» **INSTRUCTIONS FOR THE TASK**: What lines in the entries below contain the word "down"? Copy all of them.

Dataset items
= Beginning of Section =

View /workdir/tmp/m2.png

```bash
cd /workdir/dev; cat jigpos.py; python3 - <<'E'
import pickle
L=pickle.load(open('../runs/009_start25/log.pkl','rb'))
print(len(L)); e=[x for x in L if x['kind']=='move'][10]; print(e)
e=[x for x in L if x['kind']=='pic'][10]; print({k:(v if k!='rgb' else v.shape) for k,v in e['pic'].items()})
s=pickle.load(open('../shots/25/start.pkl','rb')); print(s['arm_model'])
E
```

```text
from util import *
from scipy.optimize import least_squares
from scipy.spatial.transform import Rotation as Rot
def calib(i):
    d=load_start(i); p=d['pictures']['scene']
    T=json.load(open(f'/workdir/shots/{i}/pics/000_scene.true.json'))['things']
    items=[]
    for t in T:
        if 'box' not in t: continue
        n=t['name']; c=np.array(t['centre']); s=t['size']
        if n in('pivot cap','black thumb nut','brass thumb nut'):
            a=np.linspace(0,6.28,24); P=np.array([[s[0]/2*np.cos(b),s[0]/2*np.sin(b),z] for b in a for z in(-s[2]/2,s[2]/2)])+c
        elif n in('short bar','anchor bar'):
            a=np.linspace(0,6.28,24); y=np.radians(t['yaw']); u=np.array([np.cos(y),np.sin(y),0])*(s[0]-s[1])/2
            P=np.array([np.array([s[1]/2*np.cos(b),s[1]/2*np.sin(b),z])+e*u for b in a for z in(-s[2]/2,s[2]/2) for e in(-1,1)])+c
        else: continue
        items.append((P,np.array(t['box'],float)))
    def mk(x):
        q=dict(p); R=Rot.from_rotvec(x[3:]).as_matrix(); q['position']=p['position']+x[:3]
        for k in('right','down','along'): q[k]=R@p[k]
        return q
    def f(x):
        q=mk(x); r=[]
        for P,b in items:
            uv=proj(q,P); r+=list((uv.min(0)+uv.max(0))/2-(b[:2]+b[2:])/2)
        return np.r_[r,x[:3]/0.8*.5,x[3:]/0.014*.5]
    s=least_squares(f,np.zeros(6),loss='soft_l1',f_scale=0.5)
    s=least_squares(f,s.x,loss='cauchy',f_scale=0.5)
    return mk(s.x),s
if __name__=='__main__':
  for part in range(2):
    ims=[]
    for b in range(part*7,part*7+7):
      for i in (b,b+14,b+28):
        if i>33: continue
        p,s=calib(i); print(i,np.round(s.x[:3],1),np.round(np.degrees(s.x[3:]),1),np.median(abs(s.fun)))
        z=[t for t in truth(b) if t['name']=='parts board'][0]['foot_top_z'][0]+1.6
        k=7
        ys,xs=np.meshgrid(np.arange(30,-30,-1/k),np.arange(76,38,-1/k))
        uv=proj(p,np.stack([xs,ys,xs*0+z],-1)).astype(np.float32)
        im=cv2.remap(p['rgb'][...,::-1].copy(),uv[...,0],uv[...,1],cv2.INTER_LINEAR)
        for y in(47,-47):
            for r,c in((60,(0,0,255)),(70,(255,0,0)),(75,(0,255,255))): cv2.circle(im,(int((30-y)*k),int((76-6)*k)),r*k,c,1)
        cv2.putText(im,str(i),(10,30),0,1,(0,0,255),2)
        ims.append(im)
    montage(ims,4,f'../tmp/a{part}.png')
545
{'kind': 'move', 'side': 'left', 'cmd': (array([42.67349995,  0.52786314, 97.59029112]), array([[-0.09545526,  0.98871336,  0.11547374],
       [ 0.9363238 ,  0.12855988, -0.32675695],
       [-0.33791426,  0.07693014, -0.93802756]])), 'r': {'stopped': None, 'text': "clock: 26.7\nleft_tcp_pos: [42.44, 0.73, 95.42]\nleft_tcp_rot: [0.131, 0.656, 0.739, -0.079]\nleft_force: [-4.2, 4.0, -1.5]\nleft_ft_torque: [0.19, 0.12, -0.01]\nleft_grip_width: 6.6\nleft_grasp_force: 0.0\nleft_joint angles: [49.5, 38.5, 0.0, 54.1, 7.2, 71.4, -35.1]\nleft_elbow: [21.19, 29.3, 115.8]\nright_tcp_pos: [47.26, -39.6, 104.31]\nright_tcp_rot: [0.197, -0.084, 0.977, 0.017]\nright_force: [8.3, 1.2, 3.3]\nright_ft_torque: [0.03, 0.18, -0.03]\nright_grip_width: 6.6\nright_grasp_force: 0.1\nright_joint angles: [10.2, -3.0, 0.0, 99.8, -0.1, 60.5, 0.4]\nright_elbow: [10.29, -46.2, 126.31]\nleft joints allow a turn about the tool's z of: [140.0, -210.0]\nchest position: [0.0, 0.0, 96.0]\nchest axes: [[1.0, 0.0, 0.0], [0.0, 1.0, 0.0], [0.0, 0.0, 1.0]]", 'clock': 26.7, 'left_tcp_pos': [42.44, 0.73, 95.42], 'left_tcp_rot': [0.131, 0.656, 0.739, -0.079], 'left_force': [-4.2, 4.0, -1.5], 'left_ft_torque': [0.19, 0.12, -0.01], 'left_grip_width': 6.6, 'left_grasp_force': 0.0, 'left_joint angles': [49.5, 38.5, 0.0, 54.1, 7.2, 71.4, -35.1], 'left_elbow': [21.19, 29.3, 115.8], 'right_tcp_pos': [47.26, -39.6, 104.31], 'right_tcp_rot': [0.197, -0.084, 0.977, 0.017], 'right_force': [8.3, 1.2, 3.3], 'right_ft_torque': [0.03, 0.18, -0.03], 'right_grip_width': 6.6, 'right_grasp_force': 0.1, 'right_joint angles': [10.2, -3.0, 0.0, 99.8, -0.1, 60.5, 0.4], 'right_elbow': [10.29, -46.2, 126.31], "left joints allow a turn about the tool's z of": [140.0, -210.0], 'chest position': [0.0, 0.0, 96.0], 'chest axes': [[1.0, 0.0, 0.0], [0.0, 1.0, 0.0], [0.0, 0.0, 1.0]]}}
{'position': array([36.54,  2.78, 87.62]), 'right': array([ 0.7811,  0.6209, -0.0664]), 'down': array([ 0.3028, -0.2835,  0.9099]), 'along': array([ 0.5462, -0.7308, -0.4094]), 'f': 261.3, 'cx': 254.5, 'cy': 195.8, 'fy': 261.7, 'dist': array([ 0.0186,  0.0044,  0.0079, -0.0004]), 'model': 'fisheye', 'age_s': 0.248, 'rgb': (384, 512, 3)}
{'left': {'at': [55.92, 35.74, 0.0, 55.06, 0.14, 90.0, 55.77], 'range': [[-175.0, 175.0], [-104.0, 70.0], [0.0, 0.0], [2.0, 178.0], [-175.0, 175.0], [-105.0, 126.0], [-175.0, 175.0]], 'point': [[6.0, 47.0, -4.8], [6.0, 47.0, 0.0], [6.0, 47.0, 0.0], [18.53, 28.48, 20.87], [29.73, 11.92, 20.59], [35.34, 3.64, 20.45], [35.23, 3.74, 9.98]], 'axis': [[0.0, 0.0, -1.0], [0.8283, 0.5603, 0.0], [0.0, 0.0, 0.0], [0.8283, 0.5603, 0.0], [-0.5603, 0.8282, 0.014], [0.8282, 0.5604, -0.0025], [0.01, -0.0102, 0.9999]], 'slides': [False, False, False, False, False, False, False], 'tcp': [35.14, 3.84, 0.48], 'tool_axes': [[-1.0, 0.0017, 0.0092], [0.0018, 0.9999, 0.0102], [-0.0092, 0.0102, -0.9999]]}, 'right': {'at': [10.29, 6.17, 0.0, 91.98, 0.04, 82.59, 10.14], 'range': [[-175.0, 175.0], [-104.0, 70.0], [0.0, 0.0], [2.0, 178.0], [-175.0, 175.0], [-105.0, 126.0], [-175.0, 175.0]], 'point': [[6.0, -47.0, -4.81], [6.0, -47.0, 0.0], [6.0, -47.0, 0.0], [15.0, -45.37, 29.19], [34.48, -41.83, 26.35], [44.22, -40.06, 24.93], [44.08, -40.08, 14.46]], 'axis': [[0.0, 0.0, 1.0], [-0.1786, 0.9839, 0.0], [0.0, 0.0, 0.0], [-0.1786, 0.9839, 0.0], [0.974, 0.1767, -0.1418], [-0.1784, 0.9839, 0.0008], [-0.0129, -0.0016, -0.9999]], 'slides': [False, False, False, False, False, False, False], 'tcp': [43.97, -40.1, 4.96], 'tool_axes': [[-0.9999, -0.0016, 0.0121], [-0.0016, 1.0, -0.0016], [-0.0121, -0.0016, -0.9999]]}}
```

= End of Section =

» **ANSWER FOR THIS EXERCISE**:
        for k in('right','down','along'): q[k]=R@p[k]
{'position': array([36.54,  2.78, 87.62]), 'right': array([ 0.7811,  0.6209, -0.0664]), 'down': array([ 0.3028, -0.2835,  0.9099]), 'along': array([ 0.5462, -0.7308, -0.4094]), 'f': 261.3, 'cx': 254.5, 'cy': 195.8, 'fy': 261.7, 'dist': array([ 0.0186,  0.0044,  0.0079, -0.0004]), 'model': 'fisheye', 'age_s': 0.248, 'rgb': (384, 512, 3)}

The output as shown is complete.